Giant Revolt X 1 - £2,999
The alloy-framed X 1 gets the same mechanical Sram Rival 1x11 groupset and the same finishing kit as the Advanced Pro models but rolls on lower-end Giant XCT-1 Disc wheels.
The X 1 also gets a threaded bottom bracket and a little less premium cork bar tape.
Giant Revolt X finishing kit
Taking the Revolt X even further to the mountain bike territory, Giant has equipped the new models with a dropper seatpost that absorbs bumps and vibrations with 25mm of vertical compliance and 75 or 100mm of height adjustment, depending on frame size.
You’re not stuck with the dropper post for the Revolt X though, as Giant lists three seatpost options for it: the included suspension/dropper seatpost for maximum control, a proprietary D-Fuse seatpost for more compliance, or a traditional 30.9mm round seatpost.

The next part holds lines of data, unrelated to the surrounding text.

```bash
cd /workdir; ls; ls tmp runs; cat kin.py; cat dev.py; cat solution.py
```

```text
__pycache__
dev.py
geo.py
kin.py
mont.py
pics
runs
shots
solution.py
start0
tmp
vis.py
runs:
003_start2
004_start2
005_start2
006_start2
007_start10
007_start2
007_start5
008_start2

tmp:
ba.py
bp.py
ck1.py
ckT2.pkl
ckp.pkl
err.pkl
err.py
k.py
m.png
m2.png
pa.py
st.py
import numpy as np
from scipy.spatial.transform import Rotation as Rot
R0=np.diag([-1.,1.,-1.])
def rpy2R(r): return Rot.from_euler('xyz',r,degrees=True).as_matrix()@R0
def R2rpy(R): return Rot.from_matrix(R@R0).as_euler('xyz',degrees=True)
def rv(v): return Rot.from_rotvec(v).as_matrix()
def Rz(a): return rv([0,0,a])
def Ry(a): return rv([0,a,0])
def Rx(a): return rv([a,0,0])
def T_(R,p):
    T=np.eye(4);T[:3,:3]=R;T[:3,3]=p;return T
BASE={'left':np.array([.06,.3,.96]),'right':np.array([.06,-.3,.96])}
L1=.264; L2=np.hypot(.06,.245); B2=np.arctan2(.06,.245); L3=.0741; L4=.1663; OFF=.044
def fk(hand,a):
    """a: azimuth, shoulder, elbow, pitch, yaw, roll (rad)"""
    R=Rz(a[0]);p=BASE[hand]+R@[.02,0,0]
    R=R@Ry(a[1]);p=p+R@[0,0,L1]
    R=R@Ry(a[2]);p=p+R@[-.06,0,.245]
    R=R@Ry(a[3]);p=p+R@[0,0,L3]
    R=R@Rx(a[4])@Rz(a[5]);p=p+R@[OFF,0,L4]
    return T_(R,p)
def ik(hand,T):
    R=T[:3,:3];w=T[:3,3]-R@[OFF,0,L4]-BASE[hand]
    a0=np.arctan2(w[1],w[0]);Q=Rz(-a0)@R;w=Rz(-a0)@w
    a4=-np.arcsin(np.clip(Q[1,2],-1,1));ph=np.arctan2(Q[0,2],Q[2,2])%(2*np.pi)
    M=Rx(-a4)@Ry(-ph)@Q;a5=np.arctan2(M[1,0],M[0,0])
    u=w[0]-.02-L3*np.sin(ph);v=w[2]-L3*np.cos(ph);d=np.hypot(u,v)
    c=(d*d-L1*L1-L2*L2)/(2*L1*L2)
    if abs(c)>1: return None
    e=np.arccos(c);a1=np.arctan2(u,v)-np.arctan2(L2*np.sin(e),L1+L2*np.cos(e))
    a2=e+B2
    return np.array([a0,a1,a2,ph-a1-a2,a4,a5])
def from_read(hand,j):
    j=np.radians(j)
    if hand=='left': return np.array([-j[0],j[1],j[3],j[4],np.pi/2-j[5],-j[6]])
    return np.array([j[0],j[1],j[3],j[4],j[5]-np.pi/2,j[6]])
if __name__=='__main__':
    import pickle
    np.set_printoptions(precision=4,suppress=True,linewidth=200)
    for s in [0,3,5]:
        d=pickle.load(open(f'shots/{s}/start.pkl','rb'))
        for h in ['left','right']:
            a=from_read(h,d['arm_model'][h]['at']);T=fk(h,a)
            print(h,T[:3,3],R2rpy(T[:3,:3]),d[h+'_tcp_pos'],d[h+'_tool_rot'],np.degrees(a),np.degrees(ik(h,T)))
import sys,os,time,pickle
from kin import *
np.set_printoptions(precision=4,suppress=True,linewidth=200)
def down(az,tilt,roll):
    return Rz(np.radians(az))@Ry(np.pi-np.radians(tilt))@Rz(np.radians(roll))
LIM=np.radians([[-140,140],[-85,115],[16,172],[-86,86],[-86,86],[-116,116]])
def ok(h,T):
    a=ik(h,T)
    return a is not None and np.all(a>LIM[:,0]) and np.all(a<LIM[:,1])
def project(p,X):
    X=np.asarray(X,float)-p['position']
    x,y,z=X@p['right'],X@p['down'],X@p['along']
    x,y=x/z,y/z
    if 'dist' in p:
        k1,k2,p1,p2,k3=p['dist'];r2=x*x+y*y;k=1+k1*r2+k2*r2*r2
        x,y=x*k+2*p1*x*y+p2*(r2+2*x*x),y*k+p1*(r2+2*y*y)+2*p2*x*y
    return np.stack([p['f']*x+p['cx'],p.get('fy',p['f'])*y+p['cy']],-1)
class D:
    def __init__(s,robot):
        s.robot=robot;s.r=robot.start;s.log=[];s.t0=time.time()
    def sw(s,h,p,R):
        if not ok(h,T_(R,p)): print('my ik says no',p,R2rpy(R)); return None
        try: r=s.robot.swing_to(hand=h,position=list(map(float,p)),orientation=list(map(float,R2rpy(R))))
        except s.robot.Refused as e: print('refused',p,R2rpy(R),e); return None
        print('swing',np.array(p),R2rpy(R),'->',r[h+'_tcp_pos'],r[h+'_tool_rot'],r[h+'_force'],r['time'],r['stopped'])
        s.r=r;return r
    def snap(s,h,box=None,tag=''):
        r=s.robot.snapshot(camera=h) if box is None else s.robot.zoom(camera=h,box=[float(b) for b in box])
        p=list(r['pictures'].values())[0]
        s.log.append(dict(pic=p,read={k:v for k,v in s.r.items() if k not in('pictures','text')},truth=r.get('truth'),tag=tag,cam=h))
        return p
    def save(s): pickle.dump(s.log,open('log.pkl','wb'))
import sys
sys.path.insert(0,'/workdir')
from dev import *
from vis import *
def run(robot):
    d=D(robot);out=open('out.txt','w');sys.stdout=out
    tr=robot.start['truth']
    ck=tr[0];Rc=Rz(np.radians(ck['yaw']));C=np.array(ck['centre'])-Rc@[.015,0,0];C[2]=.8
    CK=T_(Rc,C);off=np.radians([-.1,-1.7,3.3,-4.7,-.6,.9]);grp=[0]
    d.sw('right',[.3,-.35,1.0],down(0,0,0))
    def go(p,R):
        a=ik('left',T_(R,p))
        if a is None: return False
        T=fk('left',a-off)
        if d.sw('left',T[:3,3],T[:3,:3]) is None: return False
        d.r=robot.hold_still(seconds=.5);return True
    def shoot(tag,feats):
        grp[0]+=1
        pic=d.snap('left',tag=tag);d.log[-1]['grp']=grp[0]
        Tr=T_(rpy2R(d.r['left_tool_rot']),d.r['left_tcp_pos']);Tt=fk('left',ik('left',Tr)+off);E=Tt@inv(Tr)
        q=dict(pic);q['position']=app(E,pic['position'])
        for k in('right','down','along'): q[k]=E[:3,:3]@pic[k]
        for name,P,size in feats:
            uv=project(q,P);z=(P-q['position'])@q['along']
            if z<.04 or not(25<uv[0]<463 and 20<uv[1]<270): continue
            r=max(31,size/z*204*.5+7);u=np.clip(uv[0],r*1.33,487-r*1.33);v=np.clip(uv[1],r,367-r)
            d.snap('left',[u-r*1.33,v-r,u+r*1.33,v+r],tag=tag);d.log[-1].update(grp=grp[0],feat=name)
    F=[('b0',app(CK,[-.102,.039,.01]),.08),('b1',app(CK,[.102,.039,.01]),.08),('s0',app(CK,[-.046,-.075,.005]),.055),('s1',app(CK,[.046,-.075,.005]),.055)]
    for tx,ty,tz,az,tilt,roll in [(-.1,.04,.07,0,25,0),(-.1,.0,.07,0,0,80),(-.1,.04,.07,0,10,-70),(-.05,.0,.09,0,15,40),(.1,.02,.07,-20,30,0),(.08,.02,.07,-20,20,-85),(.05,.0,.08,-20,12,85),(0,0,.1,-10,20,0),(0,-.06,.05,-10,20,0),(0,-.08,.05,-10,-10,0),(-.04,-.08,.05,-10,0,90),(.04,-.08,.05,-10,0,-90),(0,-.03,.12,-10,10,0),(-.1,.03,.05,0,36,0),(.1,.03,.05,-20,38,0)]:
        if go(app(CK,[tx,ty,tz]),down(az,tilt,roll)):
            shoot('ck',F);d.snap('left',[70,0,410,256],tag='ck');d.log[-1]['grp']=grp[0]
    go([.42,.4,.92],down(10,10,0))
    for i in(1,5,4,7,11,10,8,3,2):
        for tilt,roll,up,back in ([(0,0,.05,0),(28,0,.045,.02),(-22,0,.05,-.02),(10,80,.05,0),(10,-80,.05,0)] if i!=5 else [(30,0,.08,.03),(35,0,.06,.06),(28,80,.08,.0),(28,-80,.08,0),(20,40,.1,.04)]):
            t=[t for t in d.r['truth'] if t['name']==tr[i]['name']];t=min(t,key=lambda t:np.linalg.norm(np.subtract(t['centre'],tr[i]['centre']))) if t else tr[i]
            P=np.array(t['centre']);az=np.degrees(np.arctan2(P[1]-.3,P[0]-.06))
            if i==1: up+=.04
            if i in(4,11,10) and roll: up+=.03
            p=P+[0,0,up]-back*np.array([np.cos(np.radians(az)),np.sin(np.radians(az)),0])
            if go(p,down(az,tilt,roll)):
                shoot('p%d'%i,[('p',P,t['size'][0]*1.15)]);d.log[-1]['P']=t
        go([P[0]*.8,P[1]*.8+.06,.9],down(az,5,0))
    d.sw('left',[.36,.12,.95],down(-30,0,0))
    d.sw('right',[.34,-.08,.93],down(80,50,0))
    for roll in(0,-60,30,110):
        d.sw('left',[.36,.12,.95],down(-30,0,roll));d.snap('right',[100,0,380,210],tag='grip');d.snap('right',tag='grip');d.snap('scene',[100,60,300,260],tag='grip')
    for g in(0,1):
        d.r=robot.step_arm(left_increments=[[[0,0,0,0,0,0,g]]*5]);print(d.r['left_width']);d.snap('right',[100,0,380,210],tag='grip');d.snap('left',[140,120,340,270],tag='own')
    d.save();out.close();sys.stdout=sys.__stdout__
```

At the cockpit, both the Revolt X models come with a Contact SL XR D-Fuse handlebar, featuring 16 degrees of flare and widths 44cm to 48cm across the size options. The flare adds control and Giant says the design helps minimise hand and arm fatigue by absorbing shocks and vibrations before they reach the body.
The Revolt X models are available in five sizes: S, M, M/L, L and XL. You can check the full details of the bikes and your local Giant dealer on Giant’s website below.
I wonder what the weight is.. weight has been a factor between XC and hybrid bikes previously.. the addition of a front suspension fork makes this basically an XC bike with curvy handlebars.. where is this bike going to be ridden that makes it better than a £4.5k XC bike?
For all my sceptism about this I really must point out that by Giant standards that green bike looks stunning. Love how they've incorporated the gloss black fork with the black seat tube and stays. Very classy.
Feels to me that you could have an absolute top end XC race bike for less money which will be far more capable. Stick that on "Road Plus" tyres and off you go. I used to run WTB Senderos and Byways on my hardtail in the summer and that thing would go everywhere fast/efficiently. Ran it with a Jones Bar for additional hand positions and long ride comfort.
For UK use where gravel bikes really come into their own is as an "endurance" CX bike - clearance, eyelets, relaxed geo etc, enabling a mixed commute or leisure ride. I'd love to know the split between on-road and off-road for most gravel bikes in the UK. Even here on the edge of the New Forest/Salisbury Plain mine spent more time on the road doing transitions than offroad, which is why an endurance road bike on CX rubber (should we call it a randonneur?) will be my setup for the summer.
The logical extension of this is seeing drop bars on MTBs, then we've covered all the bases.
The Revolt is just retracing the steps of the evolution of MTBs. Whether you need suspension is really a matter of how far off-road you want to go. If we are talking an occasional descent of a steep, rocky path, then I'll take the battering over lugging the weight of suspension. If I'm intent on riding MTB territory, then if give serious consideration as to whether it was a mountain bike I needed. It'll either find its niche or it won't.
Also - £3k for an ally-framed bike which sans fork only costs around half that?
*inserts Goodfellas laughing bar scene gif*
Pretty sure that it's not the "Revolt Advanced X" just "Revolt X" for the ally version. Advanced in Giant language means carbon fibre.
Let's hope they've fixed the seatpost cracking issue on the carbon version.
Rival 1x11 is a crappy choice for the amount of money you are paying.